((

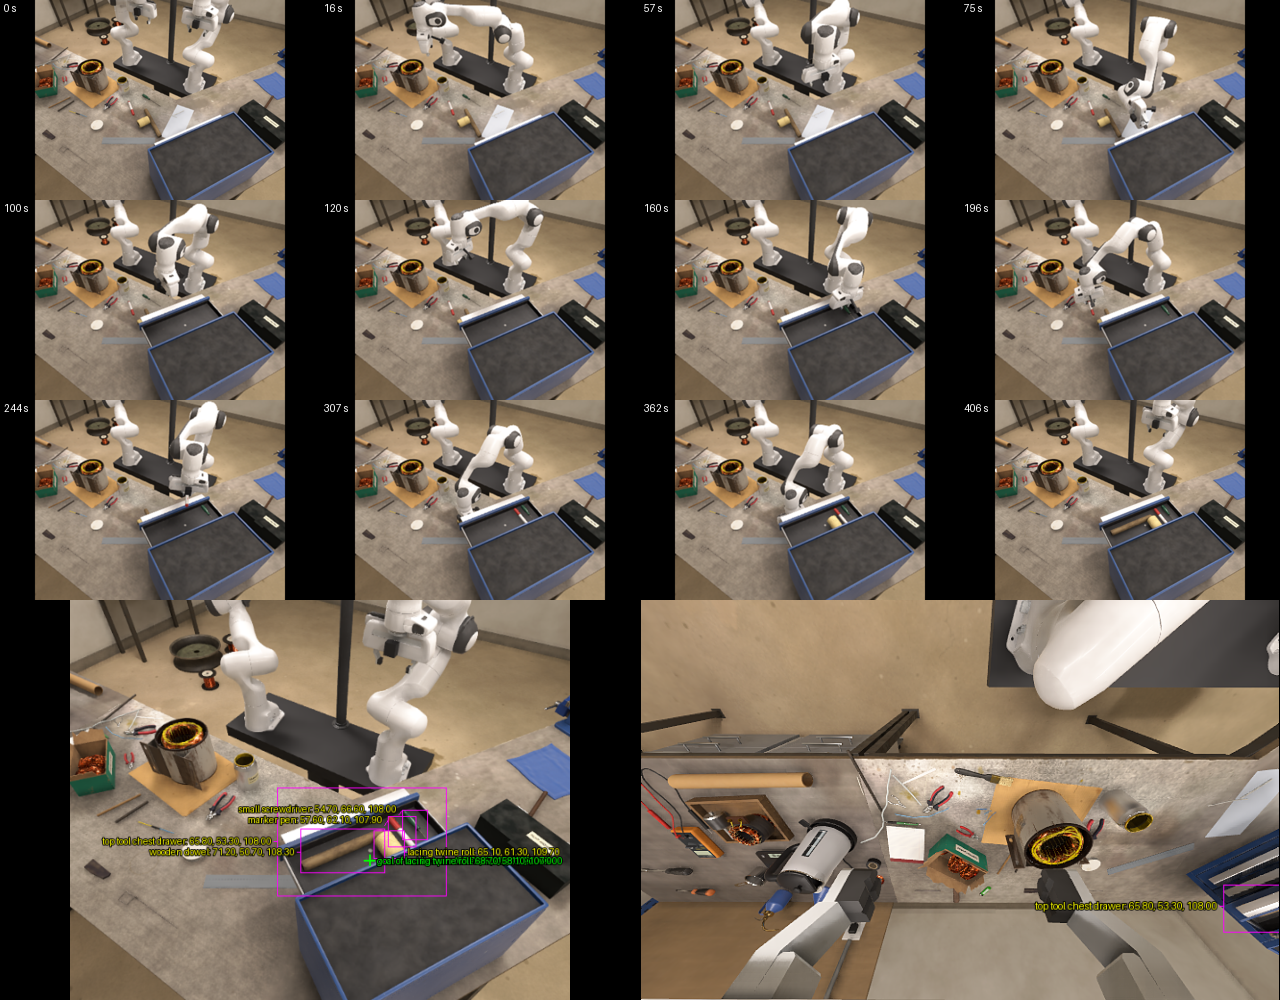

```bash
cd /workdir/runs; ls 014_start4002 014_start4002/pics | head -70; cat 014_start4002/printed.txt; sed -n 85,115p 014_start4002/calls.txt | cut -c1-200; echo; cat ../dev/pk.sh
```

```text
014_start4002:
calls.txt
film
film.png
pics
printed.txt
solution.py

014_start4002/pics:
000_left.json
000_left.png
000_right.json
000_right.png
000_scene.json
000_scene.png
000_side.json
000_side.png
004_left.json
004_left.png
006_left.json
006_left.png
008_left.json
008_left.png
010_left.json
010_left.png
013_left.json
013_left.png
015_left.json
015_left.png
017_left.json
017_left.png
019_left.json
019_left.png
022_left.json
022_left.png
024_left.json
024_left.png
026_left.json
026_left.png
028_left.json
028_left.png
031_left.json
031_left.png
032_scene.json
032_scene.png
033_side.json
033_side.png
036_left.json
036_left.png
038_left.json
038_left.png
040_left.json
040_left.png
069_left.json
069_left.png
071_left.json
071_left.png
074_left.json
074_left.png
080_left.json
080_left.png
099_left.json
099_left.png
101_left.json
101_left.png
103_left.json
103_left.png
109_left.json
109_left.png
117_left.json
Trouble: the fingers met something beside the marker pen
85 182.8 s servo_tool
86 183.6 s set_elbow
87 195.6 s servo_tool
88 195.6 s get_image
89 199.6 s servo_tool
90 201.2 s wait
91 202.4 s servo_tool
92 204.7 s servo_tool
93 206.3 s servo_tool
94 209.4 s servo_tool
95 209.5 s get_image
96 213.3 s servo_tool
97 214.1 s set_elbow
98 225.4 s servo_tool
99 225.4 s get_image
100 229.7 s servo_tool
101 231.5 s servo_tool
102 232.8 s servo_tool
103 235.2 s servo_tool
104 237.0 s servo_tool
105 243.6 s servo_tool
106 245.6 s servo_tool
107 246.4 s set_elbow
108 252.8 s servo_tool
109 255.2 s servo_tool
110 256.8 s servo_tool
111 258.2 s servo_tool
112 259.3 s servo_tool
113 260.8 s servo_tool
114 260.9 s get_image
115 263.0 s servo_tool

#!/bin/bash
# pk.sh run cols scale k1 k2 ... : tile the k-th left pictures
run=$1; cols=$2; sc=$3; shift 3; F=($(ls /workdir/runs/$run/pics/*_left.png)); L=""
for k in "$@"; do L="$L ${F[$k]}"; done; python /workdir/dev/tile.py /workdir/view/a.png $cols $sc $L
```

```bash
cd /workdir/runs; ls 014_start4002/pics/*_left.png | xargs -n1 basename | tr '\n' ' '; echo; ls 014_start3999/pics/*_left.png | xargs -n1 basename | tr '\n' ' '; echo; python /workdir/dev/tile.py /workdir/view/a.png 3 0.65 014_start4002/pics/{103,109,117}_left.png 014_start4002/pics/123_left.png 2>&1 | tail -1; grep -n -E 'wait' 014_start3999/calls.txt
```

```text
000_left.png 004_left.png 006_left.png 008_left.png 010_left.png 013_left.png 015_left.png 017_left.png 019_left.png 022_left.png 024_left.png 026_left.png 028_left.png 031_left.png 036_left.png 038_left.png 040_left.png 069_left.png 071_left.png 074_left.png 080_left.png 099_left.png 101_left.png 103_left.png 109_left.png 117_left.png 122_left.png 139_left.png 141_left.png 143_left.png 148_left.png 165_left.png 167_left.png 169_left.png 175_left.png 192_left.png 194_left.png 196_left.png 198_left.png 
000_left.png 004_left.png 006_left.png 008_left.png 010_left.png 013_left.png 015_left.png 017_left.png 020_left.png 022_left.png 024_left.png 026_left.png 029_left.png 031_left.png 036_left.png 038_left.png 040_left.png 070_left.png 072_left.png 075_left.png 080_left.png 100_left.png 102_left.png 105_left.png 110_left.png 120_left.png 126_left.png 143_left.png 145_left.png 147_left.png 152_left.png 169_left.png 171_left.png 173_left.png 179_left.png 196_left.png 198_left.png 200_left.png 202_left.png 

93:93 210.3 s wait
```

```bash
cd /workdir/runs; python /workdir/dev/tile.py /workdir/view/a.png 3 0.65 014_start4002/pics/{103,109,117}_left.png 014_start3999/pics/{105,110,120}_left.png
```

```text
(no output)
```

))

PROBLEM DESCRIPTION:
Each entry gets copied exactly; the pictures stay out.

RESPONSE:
```bash
cd /workdir/runs; ls 014_start4002 014_start4002/pics | head -70; cat 014_start4002/printed.txt; sed -n 85,115p 014_start4002/calls.txt | cut -c1-200; echo; cat ../dev/pk.sh
```

```text
014_start4002:
calls.txt
film
film.png
pics
printed.txt
solution.py

014_start4002/pics:
000_left.json
000_left.png
000_right.json
000_right.png
000_scene.json
000_scene.png
000_side.json
000_side.png
004_left.json
004_left.png
006_left.json
006_left.png
008_left.json
008_left.png
010_left.json
010_left.png
013_left.json
013_left.png
015_left.json
015_left.png
017_left.json
017_left.png
019_left.json
019_left.png
022_left.json
022_left.png
024_left.json
024_left.png
026_left.json
026_left.png
028_left.json
028_left.png
031_left.json
031_left.png
032_scene.json
032_scene.png
033_side.json
033_side.png
036_left.json
036_left.png
038_left.json
038_left.png
040_left.json
040_left.png
069_left.json
069_left.png
071_left.json
071_left.png
074_left.json
074_left.png
080_left.json
080_left.png
099_left.json
099_left.png
101_left.json
101_left.png
103_left.json
103_left.png
109_left.json
109_left.png
117_left.json
Trouble: the fingers met something beside the marker pen
85 182.8 s servo_tool
86 183.6 s set_elbow
87 195.6 s servo_tool
88 195.6 s get_image
89 199.6 s servo_tool
90 201.2 s wait
91 202.4 s servo_tool
92 204.7 s servo_tool
93 206.3 s servo_tool
94 209.4 s servo_tool
95 209.5 s get_image
96 213.3 s servo_tool
97 214.1 s set_elbow
98 225.4 s servo_tool
99 225.4 s get_image
100 229.7 s servo_tool
101 231.5 s servo_tool
102 232.8 s servo_tool
103 235.2 s servo_tool
104 237.0 s servo_tool
105 243.6 s servo_tool
106 245.6 s servo_tool
107 246.4 s set_elbow
108 252.8 s servo_tool
109 255.2 s servo_tool
110 256.8 s servo_tool
111 258.2 s servo_tool
112 259.3 s servo_tool
113 260.8 s servo_tool
114 260.9 s get_image
115 263.0 s servo_tool

#!/bin/bash
# pk.sh run cols scale k1 k2 ... : tile the k-th left pictures
run=$1; cols=$2; sc=$3; shift 3; F=($(ls /workdir/runs/$run/pics/*_left.png)); L=""
for k in "$@"; do L="$L ${F[$k]}"; done; python /workdir/dev/tile.py /workdir/view/a.png $cols $sc $L
```

```bash
cd /workdir/runs; ls 014_start4002/pics/*_left.png | xargs -n1 basename | tr '\n' ' '; echo; ls 014_start3999/pics/*_left.png | xargs -n1 basename | tr '\n' ' '; echo; python /workdir/dev/tile.py /workdir/view/a.png 3 0.65 014_start4002/pics/{103,109,117}_left.png 014_start4002/pics/123_left.png 2>&1 | tail -1; grep -n -E 'wait' 014_start3999/calls.txt
```

```text
000_left.png 004_left.png 006_left.png 008_left.png 010_left.png 013_left.png 015_left.png 017_left.png 019_left.png 022_left.png 024_left.png 026_left.png 028_left.png 031_left.png 036_left.png 038_left.png 040_left.png 069_left.png 071_left.png 074_left.png 080_left.png 099_left.png 101_left.png 103_left.png 109_left.png 117_left.png 122_left.png 139_left.png 141_left.png 143_left.png 148_left.png 165_left.png 167_left.png 169_left.png 175_left.png 192_left.png 194_left.png 196_left.png 198_left.png 
000_left.png 004_left.png 006_left.png 008_left.png 010_left.png 013_left.png 015_left.png 017_left.png 020_left.png 022_left.png 024_left.png 026_left.png 029_left.png 031_left.png 036_left.png 038_left.png 040_left.png 070_left.png 072_left.png 075_left.png 080_left.png 100_left.png 102_left.png 105_left.png 110_left.png 120_left.png 126_left.png 143_left.png 145_left.png 147_left.png 152_left.png 169_left.png 171_left.png 173_left.png 179_left.png 196_left.png 198_left.png 200_left.png 202_left.png 

93:93 210.3 s wait
```

```bash
cd /workdir/runs; python /workdir/dev/tile.py /workdir/view/a.png 3 0.65 014_start4002/pics/{103,109,117}_left.png 014_start3999/pics/{105,110,120}_left.png
```

```text
(no output)
```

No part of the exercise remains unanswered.